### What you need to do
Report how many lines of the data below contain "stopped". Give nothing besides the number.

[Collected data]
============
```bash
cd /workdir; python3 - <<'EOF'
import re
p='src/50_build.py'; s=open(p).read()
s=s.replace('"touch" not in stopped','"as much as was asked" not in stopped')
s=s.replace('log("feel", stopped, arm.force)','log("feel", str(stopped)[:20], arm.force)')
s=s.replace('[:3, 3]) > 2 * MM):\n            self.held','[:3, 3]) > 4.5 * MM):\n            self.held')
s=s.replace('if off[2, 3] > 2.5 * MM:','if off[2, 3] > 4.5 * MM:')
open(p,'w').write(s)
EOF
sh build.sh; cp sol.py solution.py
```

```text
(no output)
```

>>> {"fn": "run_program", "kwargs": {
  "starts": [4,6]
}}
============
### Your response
2